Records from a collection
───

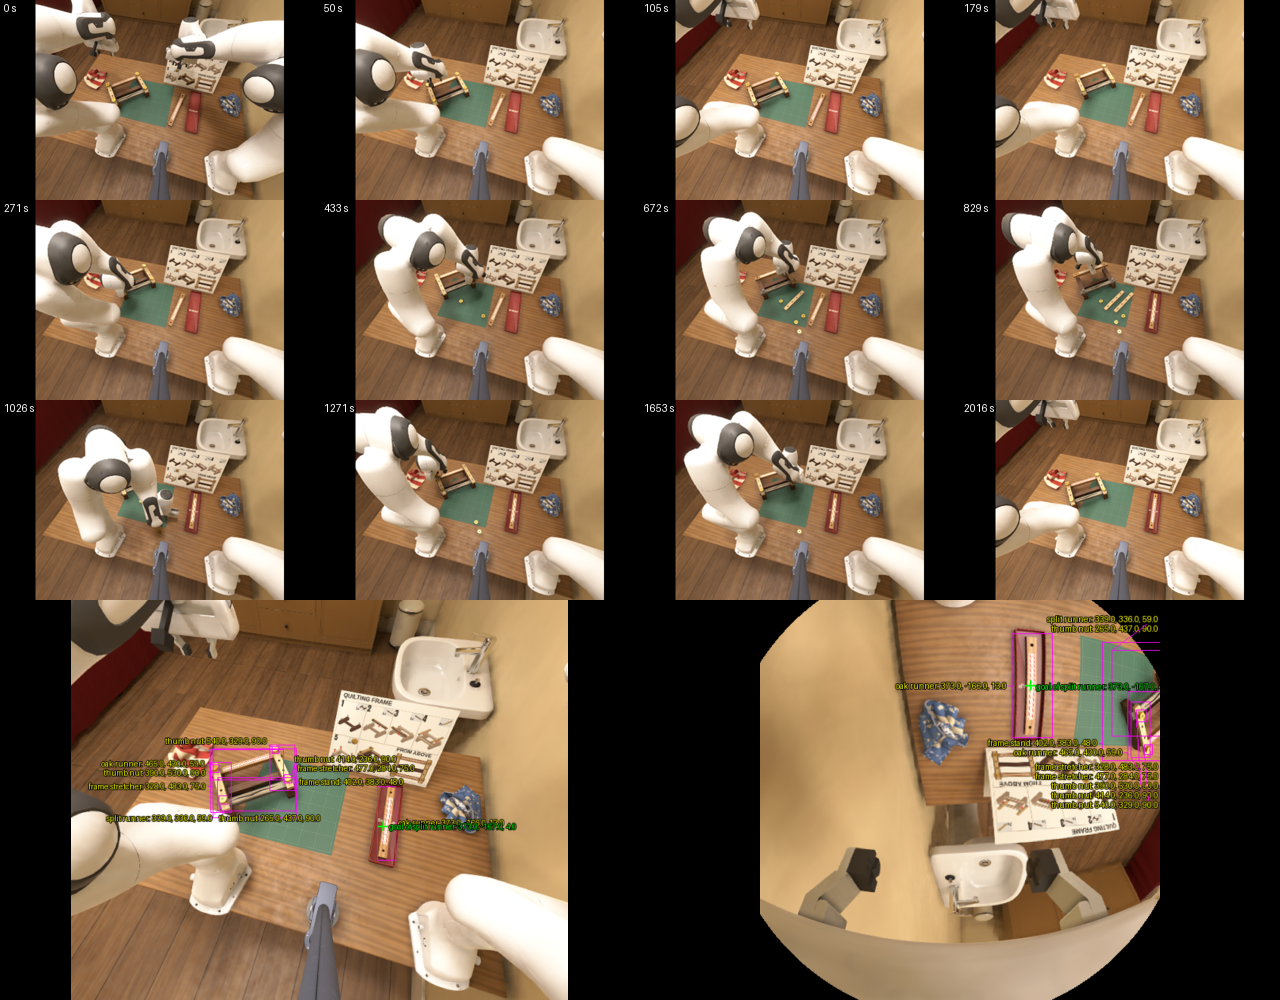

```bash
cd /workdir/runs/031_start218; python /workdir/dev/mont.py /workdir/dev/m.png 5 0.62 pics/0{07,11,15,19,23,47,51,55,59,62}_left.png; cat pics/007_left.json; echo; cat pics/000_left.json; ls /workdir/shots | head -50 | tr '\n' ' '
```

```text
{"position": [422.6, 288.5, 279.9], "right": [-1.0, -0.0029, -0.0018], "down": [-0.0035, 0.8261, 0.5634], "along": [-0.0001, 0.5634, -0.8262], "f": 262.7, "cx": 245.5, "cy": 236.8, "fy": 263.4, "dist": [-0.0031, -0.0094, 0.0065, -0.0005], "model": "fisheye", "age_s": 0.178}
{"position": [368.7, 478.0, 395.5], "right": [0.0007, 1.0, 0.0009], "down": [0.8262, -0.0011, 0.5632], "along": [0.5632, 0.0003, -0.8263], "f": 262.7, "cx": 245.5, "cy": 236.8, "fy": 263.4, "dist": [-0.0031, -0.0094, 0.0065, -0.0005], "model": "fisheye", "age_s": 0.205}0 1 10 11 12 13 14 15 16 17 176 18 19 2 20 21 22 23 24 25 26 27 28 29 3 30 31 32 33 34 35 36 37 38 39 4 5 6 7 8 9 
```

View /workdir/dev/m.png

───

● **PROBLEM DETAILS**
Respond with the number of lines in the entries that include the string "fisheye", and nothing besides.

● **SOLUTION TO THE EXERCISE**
2